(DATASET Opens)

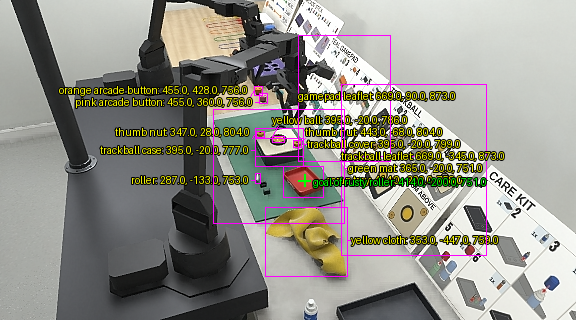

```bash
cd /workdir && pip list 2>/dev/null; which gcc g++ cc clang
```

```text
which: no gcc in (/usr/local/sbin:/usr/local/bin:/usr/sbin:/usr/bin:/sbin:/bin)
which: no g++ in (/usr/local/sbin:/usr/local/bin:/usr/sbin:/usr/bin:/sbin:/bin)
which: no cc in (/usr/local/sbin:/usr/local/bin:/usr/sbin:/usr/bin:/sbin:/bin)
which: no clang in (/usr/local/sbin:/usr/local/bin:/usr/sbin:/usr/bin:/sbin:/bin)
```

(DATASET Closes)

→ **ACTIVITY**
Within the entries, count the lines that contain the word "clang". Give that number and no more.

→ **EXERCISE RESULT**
2